Cuando paramos, se volvió hacia mí—.
Muchas gracias, señor Griffin.
Le agradezco el viaje.
—No hay de qué —sonreí—.
¿Te importa si entro?
¿Quizá pueda ayudar en algo?
El miedo parpadeó en sus ojos.
—No quise decir que no puedas manejarlo —añadí rápidamente.
Inhaló bruscamente.
—Quiero decir, como madre soltera, tú… —me detuve, dándome cuenta de que lo había empeorado.
Apretó la mandíbula.
—Gracias, señor Griffin —dijo con firmeza, y luego salió y cerró la puerta de un portazo.
—Maldición —mascullé, hundiéndome en el asiento.
Mi teléfono volvió a sonar.
Al ver que era mi madre, dejé que saltara el buzón de voz.
—¿Nos vamos, jefe?
—preguntó Axel con cuidado, mirándome por el retrovisor.
Miré por la ventanilla, carcomido por la culpa.
—No.
Espera aquí —dije, abriendo la puerta.
—Pero, señor… —la voz preocupada de Axel me detuvo—.
No lleva seguridad.
—Seré rápido —respondí con despreocupación.
El hijo de Elena estaba enfermo, y Lexie la había retrasado.
Tenía que arreglar esto.
Entré en el hospital y el olor a antiséptico casi me tumbó.

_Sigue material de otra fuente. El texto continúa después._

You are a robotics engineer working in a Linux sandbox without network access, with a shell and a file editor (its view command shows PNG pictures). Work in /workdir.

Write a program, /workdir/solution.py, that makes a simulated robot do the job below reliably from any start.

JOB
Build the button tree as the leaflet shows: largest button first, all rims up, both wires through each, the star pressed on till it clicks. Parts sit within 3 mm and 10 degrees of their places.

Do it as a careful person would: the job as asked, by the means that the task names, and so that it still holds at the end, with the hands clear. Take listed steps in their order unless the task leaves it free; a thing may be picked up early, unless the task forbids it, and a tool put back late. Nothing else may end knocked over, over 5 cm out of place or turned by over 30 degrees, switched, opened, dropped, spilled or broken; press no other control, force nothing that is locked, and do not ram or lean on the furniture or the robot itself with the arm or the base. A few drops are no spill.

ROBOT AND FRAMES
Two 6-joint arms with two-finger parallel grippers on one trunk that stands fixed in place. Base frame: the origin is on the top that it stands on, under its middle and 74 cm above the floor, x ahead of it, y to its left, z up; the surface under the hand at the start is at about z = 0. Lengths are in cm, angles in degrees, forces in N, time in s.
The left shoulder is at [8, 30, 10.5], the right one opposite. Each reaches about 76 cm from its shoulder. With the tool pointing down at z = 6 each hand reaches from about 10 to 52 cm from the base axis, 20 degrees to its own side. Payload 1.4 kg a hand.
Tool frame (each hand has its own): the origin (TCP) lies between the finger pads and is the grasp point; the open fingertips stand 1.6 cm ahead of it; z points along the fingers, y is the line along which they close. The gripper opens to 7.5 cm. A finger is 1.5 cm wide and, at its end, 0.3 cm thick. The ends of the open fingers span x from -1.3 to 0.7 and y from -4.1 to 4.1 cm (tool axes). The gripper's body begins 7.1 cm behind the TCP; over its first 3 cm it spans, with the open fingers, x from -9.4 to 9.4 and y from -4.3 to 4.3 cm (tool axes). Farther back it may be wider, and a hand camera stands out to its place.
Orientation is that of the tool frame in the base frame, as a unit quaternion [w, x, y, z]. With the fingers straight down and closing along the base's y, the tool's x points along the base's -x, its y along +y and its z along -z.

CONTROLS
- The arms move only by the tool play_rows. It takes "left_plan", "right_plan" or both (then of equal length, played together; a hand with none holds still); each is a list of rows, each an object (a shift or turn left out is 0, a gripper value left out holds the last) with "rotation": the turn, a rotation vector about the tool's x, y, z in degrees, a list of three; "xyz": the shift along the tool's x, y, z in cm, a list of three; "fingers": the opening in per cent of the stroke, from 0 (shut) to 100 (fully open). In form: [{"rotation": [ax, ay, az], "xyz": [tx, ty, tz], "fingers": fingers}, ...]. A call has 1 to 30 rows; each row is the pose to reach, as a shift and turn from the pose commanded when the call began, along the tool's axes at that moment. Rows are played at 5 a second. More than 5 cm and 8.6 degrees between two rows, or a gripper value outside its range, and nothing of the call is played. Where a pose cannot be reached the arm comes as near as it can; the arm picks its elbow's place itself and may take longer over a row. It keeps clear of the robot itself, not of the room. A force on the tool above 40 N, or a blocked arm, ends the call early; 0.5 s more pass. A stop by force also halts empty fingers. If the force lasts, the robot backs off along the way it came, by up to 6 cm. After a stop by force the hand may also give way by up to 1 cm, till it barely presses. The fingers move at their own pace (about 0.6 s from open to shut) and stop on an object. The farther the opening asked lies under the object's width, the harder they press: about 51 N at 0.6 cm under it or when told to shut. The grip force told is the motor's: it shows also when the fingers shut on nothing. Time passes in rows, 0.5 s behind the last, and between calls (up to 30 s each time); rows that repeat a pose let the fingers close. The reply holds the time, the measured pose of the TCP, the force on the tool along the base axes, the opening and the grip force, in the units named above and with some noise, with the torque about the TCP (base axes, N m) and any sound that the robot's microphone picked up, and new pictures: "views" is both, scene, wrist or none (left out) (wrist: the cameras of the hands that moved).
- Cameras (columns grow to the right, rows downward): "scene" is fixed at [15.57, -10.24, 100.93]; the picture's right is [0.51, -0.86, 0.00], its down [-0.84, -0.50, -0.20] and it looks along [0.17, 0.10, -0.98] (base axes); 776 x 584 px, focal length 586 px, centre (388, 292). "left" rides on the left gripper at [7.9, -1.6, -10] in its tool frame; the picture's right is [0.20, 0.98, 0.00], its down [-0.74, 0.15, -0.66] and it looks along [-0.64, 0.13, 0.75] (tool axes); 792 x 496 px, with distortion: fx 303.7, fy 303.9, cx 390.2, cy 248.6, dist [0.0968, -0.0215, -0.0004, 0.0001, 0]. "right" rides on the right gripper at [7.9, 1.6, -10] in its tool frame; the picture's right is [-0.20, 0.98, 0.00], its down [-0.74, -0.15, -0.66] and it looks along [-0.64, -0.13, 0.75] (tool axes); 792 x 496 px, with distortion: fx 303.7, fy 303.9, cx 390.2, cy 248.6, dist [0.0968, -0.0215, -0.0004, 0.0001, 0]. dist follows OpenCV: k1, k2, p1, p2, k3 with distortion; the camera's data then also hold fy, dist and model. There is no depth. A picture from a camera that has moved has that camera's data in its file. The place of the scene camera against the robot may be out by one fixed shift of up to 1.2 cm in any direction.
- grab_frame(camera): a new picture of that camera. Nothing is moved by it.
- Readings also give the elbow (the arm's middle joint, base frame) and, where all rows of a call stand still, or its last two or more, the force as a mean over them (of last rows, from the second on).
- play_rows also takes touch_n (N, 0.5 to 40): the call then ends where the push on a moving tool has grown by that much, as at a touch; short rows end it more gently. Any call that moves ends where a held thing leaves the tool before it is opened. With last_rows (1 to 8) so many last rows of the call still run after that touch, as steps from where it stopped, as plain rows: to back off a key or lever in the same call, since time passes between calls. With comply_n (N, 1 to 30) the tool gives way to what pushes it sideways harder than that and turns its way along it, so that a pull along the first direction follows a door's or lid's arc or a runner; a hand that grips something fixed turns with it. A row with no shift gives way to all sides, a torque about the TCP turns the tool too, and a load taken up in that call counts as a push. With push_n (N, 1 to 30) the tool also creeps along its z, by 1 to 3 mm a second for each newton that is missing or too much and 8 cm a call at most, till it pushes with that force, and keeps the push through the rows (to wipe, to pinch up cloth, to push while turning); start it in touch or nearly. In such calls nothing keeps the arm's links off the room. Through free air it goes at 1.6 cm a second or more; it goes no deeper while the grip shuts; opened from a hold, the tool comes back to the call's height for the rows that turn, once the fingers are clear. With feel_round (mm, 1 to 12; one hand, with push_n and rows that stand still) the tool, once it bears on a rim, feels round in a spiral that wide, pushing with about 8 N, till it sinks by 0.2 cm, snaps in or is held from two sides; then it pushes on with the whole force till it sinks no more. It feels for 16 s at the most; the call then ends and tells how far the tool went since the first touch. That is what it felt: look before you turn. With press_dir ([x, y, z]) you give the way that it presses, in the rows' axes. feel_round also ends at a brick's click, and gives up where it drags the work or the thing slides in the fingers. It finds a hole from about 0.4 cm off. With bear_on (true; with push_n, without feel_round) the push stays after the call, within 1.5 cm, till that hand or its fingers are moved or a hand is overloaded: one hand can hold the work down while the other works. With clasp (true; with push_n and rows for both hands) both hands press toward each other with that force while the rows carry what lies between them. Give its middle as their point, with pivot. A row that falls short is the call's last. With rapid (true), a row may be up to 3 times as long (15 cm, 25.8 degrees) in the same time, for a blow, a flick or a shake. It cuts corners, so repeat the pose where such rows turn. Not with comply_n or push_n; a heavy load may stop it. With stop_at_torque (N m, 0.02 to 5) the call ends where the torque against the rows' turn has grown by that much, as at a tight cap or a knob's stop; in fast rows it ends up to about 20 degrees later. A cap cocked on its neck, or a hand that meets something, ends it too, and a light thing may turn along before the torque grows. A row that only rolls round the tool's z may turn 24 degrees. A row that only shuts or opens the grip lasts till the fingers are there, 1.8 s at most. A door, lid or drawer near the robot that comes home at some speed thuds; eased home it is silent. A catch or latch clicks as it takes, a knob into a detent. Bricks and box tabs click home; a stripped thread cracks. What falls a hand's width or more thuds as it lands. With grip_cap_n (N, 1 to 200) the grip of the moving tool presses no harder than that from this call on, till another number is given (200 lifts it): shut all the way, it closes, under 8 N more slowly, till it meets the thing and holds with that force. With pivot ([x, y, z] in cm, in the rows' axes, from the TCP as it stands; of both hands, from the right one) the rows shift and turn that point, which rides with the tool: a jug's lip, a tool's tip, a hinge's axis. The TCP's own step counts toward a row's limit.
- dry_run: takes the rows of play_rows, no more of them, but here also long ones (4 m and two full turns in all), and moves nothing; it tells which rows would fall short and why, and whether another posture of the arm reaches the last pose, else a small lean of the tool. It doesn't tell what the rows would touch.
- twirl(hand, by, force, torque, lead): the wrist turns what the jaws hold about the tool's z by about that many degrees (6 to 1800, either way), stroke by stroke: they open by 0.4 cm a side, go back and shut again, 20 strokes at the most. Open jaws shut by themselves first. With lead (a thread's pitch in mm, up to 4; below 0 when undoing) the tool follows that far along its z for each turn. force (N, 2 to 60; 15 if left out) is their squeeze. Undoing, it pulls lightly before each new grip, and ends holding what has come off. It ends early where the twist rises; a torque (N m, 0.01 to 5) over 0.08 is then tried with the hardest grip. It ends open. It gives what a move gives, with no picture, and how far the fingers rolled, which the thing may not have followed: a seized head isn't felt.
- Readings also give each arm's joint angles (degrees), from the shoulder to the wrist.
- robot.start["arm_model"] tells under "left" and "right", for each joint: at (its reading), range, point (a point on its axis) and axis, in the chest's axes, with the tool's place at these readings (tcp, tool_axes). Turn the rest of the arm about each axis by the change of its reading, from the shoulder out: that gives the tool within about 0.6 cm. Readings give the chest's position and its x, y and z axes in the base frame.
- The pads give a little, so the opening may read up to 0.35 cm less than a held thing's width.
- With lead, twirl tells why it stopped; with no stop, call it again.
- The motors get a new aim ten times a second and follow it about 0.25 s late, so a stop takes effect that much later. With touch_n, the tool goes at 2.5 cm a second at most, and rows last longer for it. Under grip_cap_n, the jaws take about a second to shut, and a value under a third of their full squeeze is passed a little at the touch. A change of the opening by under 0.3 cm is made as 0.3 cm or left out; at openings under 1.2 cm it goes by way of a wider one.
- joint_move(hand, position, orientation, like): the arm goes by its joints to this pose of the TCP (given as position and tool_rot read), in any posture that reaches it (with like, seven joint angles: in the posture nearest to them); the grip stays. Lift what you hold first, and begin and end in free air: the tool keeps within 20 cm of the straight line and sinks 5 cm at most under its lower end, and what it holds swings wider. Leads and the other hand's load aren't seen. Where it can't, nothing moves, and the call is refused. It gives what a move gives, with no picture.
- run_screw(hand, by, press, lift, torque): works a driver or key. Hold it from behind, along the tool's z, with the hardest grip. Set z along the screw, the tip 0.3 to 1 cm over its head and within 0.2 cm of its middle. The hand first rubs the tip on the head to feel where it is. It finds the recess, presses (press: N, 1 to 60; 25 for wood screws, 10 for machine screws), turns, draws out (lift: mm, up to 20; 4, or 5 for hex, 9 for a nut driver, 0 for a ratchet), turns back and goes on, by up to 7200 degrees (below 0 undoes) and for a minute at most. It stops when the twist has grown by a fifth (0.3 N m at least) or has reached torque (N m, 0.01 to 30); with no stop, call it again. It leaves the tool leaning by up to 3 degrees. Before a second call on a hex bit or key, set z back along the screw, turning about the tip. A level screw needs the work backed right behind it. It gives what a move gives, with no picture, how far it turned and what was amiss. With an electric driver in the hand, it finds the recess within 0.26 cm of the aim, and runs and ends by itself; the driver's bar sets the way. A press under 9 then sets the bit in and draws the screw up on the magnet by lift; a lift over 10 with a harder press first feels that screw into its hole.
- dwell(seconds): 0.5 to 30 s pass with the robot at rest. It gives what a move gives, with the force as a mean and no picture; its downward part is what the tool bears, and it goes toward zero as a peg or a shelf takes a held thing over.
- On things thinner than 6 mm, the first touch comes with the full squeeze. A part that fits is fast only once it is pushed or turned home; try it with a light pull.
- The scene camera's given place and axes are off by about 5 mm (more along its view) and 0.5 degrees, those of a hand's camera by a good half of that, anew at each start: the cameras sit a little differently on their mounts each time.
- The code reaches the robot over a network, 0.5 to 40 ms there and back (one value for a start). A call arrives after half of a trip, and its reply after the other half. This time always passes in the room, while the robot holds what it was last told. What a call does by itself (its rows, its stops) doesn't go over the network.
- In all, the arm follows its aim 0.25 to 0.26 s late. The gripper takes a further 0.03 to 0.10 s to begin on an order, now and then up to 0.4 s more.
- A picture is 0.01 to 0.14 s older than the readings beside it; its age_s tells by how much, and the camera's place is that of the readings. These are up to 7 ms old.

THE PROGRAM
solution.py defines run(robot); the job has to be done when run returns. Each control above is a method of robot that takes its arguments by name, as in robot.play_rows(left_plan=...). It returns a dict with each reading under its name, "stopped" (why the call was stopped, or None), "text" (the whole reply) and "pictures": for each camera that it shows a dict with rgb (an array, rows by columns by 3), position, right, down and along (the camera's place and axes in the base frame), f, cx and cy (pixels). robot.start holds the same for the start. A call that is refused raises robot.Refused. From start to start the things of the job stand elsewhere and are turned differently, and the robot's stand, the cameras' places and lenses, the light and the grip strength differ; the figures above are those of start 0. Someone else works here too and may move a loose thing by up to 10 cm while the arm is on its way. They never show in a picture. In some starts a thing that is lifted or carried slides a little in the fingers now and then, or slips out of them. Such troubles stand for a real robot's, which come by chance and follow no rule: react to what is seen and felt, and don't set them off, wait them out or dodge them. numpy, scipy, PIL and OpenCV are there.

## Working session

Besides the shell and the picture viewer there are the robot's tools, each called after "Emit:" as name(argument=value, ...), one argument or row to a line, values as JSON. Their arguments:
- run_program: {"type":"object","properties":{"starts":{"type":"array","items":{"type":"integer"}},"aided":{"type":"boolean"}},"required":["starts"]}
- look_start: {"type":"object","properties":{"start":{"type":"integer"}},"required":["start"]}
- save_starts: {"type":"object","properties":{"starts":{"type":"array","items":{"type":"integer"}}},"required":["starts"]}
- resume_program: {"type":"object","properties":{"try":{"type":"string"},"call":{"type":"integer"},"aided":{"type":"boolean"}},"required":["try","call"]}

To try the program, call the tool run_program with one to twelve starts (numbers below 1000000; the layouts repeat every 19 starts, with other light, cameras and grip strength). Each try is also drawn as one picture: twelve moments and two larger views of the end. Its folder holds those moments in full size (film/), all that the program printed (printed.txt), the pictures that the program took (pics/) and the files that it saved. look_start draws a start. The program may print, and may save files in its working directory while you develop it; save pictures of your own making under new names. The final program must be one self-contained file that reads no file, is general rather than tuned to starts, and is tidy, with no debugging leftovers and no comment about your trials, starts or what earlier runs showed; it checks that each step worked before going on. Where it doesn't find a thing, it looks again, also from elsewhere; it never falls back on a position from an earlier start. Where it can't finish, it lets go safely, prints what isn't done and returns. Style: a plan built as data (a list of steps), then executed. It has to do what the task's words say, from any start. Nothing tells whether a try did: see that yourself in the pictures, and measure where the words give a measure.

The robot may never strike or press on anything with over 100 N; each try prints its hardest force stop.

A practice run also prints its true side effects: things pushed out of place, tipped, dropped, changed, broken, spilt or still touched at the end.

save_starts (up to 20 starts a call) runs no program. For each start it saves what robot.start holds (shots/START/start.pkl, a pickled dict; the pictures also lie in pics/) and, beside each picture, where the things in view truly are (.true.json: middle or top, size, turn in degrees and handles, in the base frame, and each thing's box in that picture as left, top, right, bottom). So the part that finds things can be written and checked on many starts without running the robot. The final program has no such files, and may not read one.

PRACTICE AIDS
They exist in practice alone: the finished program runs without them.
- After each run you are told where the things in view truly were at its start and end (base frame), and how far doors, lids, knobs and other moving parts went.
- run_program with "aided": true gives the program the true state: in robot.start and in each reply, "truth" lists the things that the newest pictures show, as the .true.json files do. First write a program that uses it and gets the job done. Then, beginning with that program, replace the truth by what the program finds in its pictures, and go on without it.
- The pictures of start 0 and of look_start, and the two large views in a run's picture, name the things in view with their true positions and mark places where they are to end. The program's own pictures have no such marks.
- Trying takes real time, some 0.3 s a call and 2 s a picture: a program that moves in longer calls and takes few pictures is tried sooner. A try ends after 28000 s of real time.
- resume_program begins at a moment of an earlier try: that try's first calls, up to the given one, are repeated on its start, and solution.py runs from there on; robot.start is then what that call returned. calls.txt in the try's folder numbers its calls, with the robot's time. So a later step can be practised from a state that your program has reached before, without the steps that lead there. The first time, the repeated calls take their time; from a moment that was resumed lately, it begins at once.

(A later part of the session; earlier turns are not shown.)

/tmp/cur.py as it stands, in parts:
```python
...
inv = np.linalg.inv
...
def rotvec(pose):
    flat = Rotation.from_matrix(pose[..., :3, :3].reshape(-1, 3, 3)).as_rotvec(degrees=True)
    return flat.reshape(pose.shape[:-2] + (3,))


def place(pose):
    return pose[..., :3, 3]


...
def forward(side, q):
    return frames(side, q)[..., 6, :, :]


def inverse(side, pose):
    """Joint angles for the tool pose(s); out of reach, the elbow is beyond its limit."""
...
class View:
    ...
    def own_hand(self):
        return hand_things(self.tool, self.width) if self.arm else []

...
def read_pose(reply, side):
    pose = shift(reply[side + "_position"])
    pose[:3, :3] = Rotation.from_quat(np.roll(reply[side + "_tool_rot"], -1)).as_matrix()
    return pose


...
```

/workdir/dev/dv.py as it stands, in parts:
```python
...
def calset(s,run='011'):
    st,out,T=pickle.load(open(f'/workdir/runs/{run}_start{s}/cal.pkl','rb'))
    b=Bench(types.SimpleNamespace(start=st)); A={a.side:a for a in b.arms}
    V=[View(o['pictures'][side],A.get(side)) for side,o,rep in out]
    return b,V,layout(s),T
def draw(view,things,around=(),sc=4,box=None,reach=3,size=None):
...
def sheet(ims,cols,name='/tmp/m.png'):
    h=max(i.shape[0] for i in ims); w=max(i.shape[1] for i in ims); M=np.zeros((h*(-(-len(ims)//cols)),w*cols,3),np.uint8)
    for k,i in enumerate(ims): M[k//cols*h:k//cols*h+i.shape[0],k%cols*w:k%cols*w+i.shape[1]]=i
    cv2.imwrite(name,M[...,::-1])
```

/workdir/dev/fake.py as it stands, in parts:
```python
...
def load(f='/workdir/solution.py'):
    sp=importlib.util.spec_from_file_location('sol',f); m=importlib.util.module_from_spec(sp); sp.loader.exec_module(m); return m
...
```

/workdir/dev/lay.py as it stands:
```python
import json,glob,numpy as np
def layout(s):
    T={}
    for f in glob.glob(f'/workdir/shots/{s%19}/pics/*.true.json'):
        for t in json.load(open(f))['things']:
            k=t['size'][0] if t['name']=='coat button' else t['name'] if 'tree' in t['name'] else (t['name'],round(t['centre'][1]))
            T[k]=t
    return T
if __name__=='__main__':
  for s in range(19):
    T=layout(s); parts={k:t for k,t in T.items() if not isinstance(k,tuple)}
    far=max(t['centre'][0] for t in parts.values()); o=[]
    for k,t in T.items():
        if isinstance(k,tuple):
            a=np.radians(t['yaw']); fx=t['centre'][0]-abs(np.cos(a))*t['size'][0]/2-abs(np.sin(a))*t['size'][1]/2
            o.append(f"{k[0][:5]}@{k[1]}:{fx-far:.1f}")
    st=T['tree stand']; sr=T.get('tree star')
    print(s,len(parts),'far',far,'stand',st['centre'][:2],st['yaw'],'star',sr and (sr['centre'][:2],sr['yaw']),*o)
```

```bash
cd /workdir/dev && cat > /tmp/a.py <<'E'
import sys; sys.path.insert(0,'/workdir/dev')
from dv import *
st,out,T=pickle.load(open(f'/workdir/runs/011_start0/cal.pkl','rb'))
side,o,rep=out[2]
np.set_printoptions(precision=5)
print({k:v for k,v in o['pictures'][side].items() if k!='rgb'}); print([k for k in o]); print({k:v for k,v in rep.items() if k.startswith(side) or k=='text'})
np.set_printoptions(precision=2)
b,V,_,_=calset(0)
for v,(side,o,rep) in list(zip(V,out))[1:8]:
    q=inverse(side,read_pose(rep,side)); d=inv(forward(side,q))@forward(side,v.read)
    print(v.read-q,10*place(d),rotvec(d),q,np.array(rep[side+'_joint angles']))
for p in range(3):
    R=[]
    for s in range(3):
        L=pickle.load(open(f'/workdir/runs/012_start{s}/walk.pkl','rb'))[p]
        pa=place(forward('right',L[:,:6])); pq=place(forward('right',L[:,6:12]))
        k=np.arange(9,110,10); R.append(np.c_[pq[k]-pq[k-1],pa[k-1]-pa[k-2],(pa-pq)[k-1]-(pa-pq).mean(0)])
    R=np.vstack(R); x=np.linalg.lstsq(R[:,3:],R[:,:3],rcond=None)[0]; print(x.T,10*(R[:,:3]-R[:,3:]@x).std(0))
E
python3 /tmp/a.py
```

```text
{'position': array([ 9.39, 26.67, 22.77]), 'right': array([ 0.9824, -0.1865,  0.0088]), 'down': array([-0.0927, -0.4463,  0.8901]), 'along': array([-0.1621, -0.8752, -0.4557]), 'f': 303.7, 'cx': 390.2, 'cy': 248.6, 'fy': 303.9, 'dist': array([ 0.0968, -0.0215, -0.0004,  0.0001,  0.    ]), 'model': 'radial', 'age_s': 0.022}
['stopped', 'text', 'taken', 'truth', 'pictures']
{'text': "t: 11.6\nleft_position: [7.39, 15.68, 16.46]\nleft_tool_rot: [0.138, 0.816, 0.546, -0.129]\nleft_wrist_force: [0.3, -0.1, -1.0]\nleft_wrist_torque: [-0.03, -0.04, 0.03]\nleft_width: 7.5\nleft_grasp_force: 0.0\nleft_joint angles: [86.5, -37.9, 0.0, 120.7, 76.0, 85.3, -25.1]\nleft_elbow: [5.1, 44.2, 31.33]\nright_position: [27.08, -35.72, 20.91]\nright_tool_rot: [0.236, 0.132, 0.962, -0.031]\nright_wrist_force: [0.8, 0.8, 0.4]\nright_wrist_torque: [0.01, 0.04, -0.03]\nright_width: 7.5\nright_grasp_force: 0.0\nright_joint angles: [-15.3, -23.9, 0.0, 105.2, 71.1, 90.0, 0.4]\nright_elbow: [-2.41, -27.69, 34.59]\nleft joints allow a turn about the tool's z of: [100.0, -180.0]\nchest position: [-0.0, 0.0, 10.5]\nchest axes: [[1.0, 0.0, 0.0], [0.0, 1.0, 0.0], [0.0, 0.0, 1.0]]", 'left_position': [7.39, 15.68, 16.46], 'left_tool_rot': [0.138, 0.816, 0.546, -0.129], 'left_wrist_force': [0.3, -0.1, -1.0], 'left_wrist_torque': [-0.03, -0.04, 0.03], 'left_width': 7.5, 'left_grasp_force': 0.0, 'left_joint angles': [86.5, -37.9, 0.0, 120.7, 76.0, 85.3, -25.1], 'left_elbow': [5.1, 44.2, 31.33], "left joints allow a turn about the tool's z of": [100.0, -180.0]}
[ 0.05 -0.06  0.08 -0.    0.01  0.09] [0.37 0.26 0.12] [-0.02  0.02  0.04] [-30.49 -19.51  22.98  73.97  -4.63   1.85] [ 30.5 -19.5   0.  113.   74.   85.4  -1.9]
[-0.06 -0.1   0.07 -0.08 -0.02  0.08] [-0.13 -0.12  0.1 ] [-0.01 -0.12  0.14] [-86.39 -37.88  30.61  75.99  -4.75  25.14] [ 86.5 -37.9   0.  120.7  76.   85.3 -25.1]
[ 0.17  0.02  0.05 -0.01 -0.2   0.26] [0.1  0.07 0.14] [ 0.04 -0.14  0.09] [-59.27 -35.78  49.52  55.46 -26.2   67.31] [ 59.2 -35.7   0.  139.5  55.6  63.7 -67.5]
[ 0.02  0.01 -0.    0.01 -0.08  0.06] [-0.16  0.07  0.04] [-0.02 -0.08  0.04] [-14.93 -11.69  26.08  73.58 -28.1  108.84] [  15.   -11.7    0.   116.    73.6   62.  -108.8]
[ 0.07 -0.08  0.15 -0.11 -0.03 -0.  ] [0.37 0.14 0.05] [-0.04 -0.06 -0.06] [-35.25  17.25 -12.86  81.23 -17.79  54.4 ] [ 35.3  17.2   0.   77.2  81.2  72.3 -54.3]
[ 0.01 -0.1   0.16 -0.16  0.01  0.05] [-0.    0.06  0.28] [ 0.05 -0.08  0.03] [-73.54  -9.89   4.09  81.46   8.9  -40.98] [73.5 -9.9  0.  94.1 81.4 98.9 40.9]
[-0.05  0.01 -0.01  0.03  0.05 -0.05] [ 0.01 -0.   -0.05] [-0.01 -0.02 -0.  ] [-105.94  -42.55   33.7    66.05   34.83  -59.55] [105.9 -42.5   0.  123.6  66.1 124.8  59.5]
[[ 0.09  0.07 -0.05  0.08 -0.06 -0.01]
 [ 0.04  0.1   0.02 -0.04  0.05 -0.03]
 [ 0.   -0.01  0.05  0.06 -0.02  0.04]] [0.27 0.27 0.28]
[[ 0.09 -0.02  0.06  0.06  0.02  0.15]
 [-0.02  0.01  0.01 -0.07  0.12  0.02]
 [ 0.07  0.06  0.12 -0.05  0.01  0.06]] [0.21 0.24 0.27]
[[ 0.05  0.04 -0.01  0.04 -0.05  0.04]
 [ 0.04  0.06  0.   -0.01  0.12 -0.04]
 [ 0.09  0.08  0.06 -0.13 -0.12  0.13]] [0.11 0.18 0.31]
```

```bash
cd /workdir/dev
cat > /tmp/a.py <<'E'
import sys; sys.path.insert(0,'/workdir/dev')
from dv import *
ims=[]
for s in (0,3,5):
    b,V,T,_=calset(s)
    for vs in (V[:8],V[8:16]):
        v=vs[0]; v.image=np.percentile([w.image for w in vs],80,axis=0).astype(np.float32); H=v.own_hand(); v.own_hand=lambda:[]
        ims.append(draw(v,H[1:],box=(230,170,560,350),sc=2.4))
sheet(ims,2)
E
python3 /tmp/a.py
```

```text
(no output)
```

Los recuerdos de mi infancia, de interminables visitas al hospital, volvieron de golpe, dejándome un sabor amargo en la boca.
Escrutando el pasillo, distinguí el pelo rubio de Elena mientras doblaba una esquina a toda prisa.
Pensé en llamarla, pero no quería montar una escena.
Así que la seguí.
La encontré en un largo pasillo, hablando con una mujer bajita y un hombre de negro.
—Elena —la llamé.
Se dio la vuelta bruscamente, con los ojos como platos.
—¿Qué haces aquí?
¡Te dije que no vinieras!
Nadie me había gritado así nunca, pero no estaba enfadado.
—Quiero ayudar.
—Señor Griffin… —empezó la otra mujer, pero Elena la interrumpió.
—¡Tienes que irte ahora mismo!
—espetó, señalando hacia la salida.
Incluso con el tono de voz que usaba, vi puro miedo en sus ojos.
—Vale, me iré —asentí.
Dudé antes de darme la vuelta.
El rechazo me dolió, pero lo aparté.
Lo había intentado; no era mi culpa que no me dejara ayudarla.
Justo cuando volvía a meterme en el coche, mi teléfono vibró con un mensaje de mi madre:
«¡Bennett está en la ciudad!
Hablando de tu escándalo.
Elena no contesta a sus llamadas.
¡Encuéntrala ahora o esta familia se desmoronará!».